Share your dilemmas and get honest opinions from other Mumsnetters.

To give up work and become a SAHM?

414 replies

YouAreMySunshine9 · 28/07/2017 10:26

This is more of a 'what would you do' but I suppose I am posting here for trafficking Blush Have name changed as the figures I give will out me.

First DC is due soonish and I'm thinking, after maternity leave, that I should give up my job because financially, it's not worth it and I want to SAH with DC as it'll have more benefits to it?

Myself and DH are both low earners. I earn just under £20K, he earns £21K.

We aren't entitled to anything with us both working, but, somehow top ups would make us better off if one of us didn't work? Hmm

I'm quite a poorly person, I have an autoimmunity disease so I have a feeling working just to pay childcare (if it even ends up covering that?) and missing out in DC's first for it will send me into despair.

My concern is... The whole career break thing. I would go back to work when DC is a few/3 years old but I'm not sure how it'd impact my job prospects. I work as a Medical Secretary in the NHS.
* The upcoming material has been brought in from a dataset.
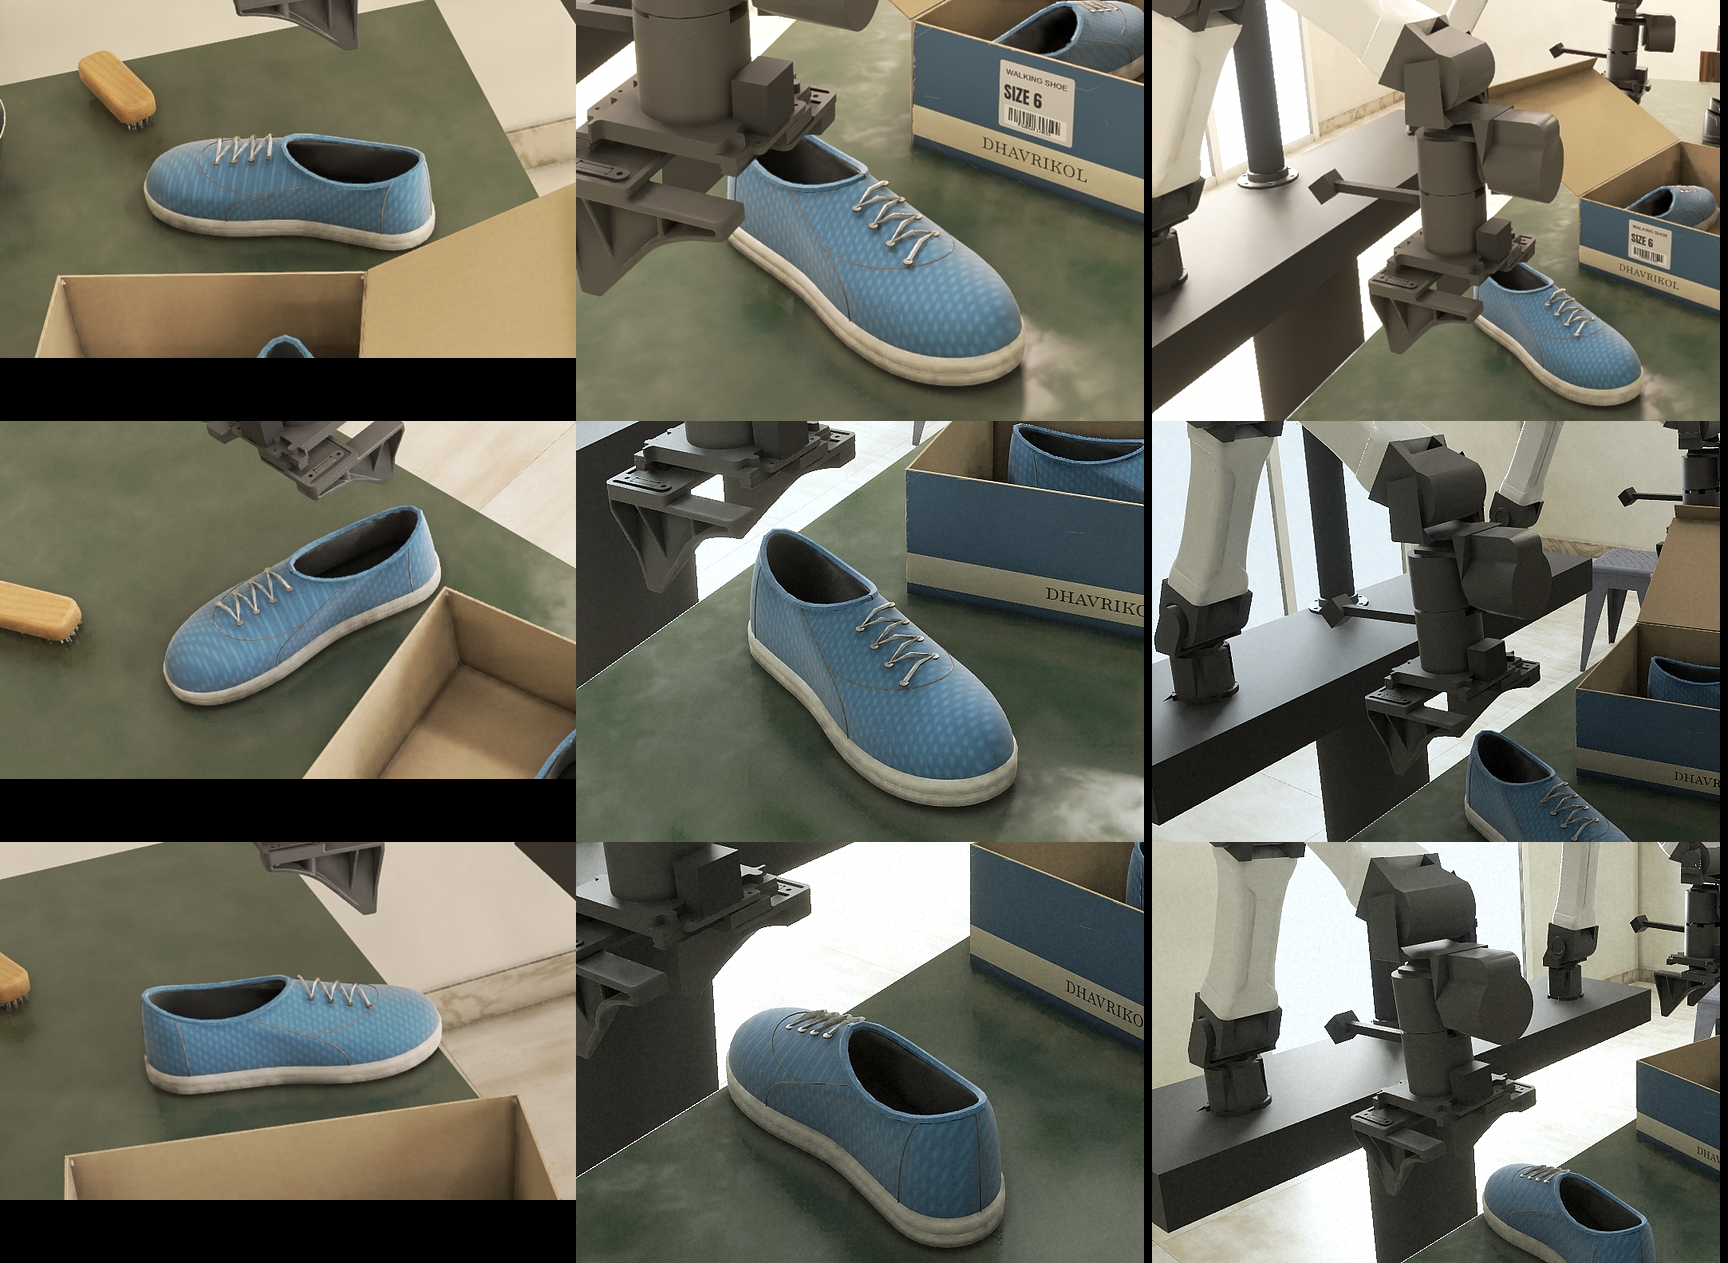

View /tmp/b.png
I would say work part time, but I'm not sure we'd get any help there either and it's a lot of huge effort just to fork out to pay for childcare.

What would you do?

I'm really worried Sad

OP posts:
TheNightmanCometh · 28/07/2017 16:24

As a further example, a family with one child and one earner, one SAHP on 23k will get no child tax credits and obviously no childcare tax credits either. A family on eg 2 x 20k with one child will have a higher income from work, and won't get any child tax credits, but may well be eligible for state help with childcare. Even if not childcare tax credits, the tax free childcare scheme when it comes in and the childcare voucher scheme if your employer offers it (the NHS certainly does) are alternatives. The money here comes from the state. And both would receive the same child benefit. Thus, the 24k family would actually get less from the state than the 40k family.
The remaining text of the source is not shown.